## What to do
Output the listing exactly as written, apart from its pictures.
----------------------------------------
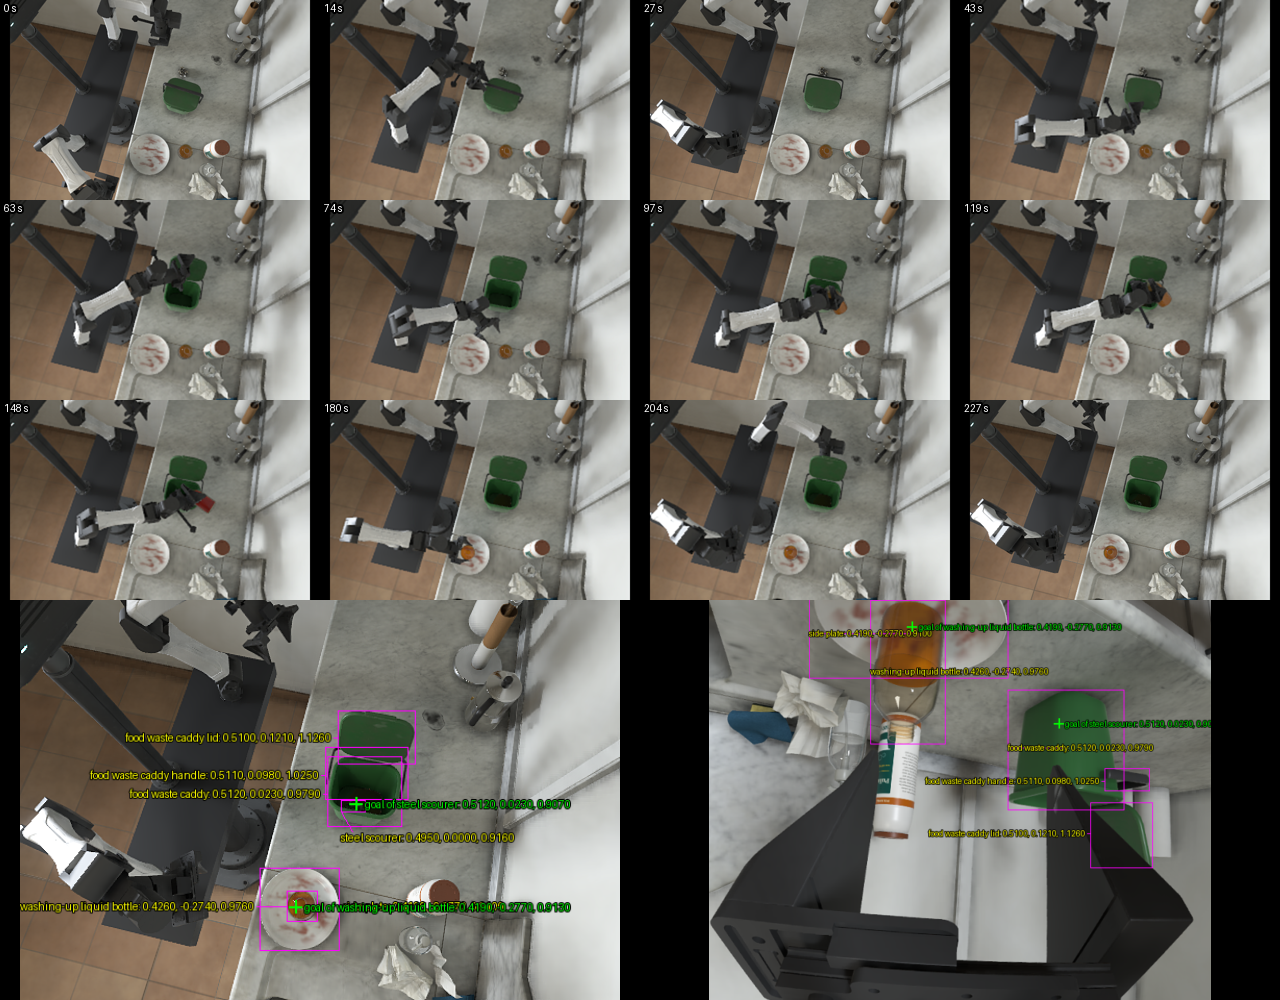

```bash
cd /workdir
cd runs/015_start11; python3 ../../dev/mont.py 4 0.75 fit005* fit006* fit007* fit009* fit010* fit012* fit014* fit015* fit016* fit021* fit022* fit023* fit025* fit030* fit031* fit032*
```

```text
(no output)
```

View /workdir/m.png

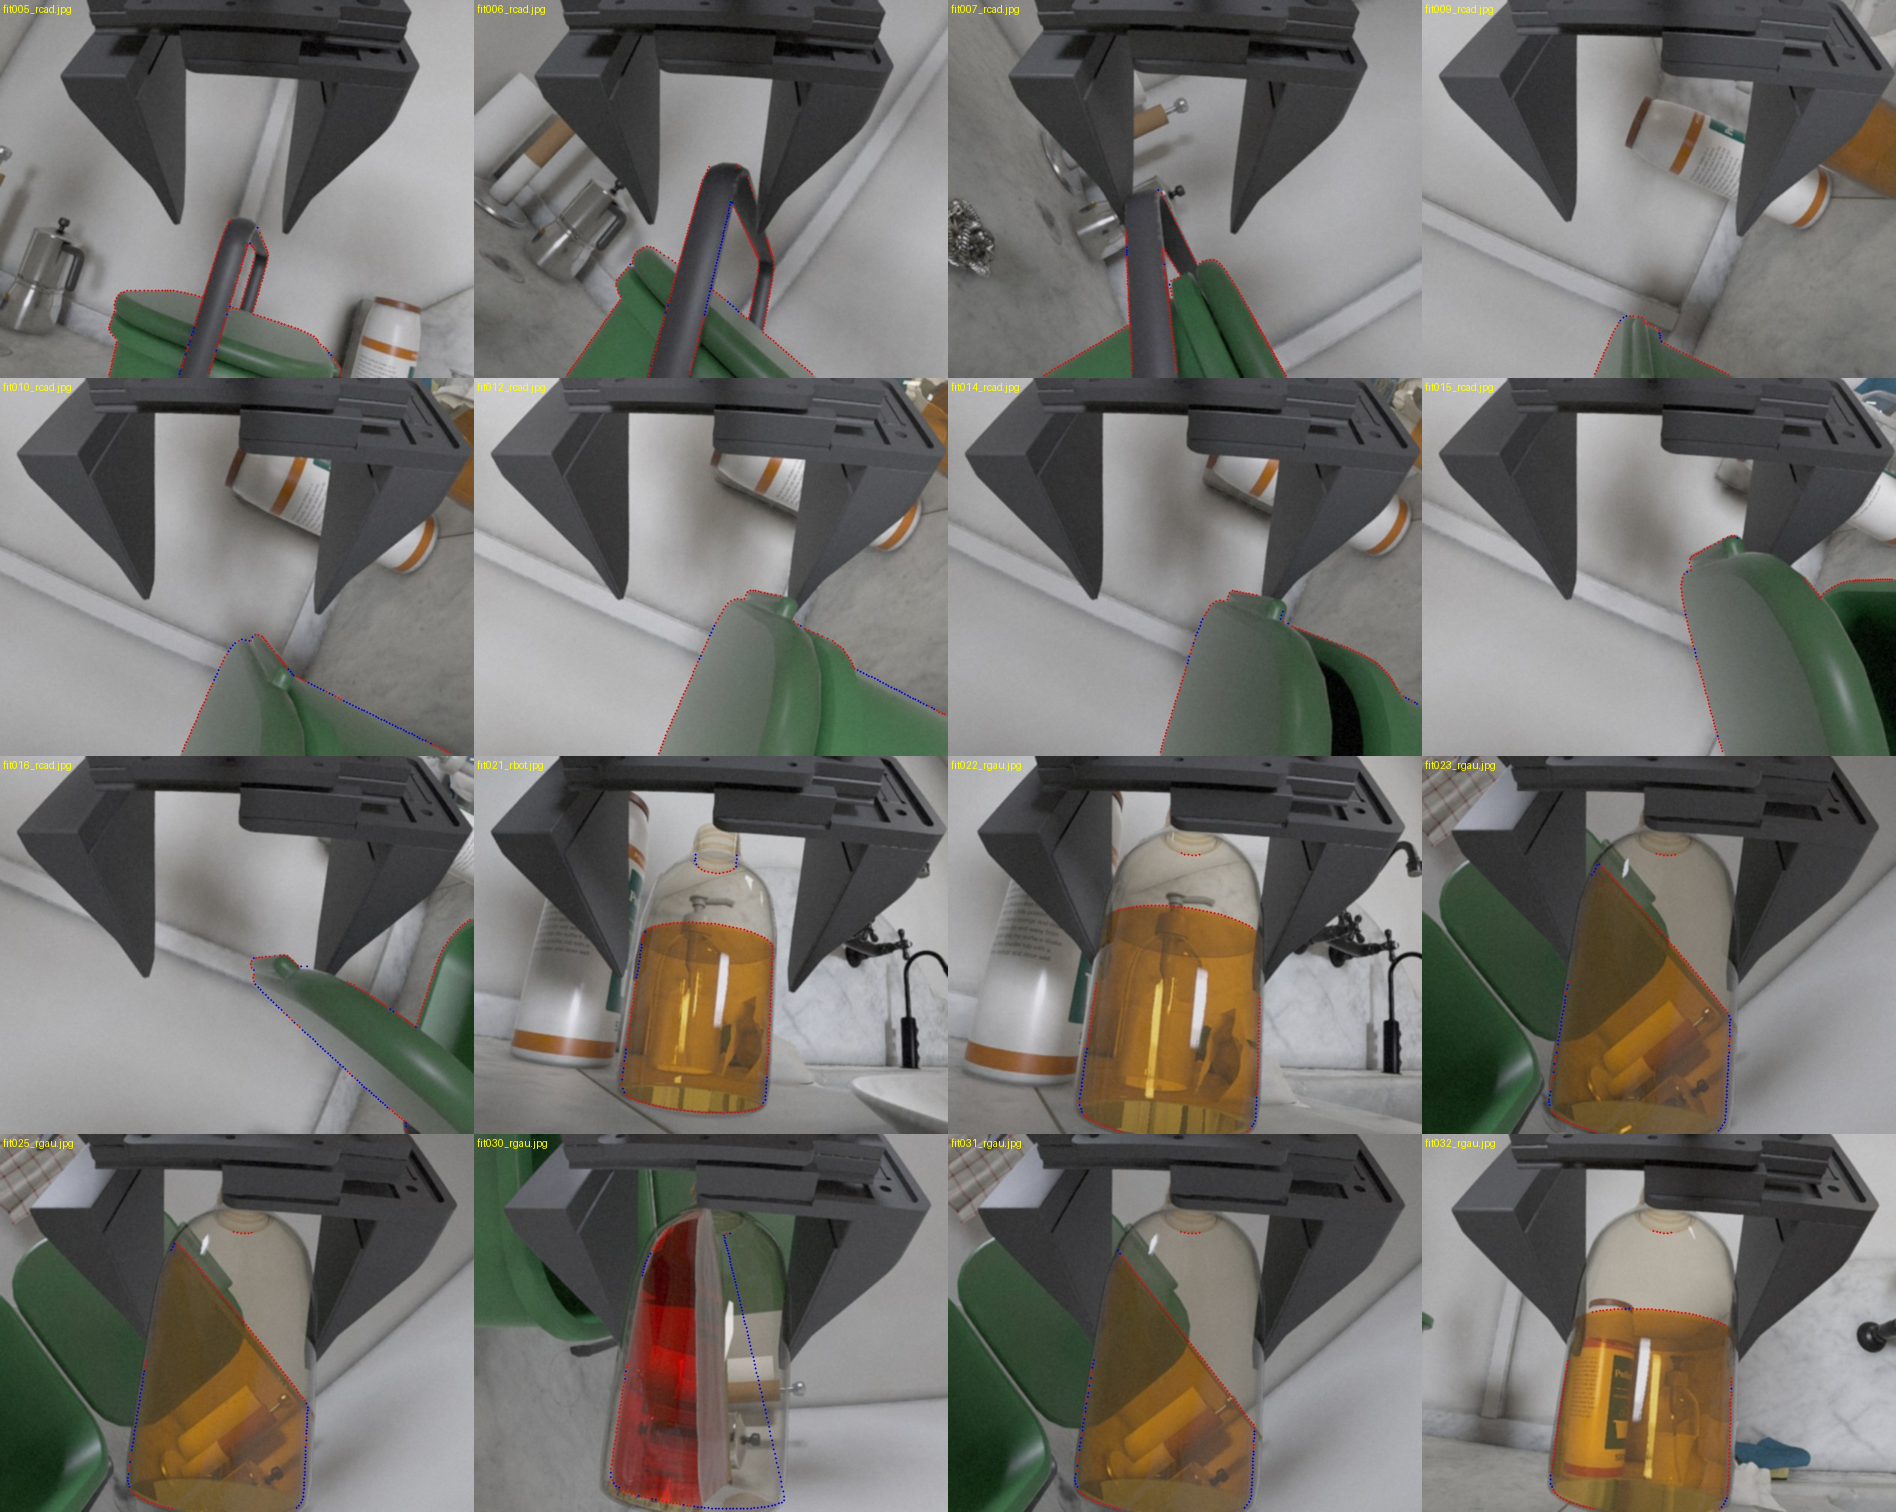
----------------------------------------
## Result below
```bash
cd /workdir
cd runs/015_start11; python3 ../../dev/mont.py 4 0.75 fit005* fit006* fit007* fit009* fit010* fit012* fit014* fit015* fit016* fit021* fit022* fit023* fit025* fit030* fit031* fit032*
```

```text
(no output)
```

View /workdir/m.png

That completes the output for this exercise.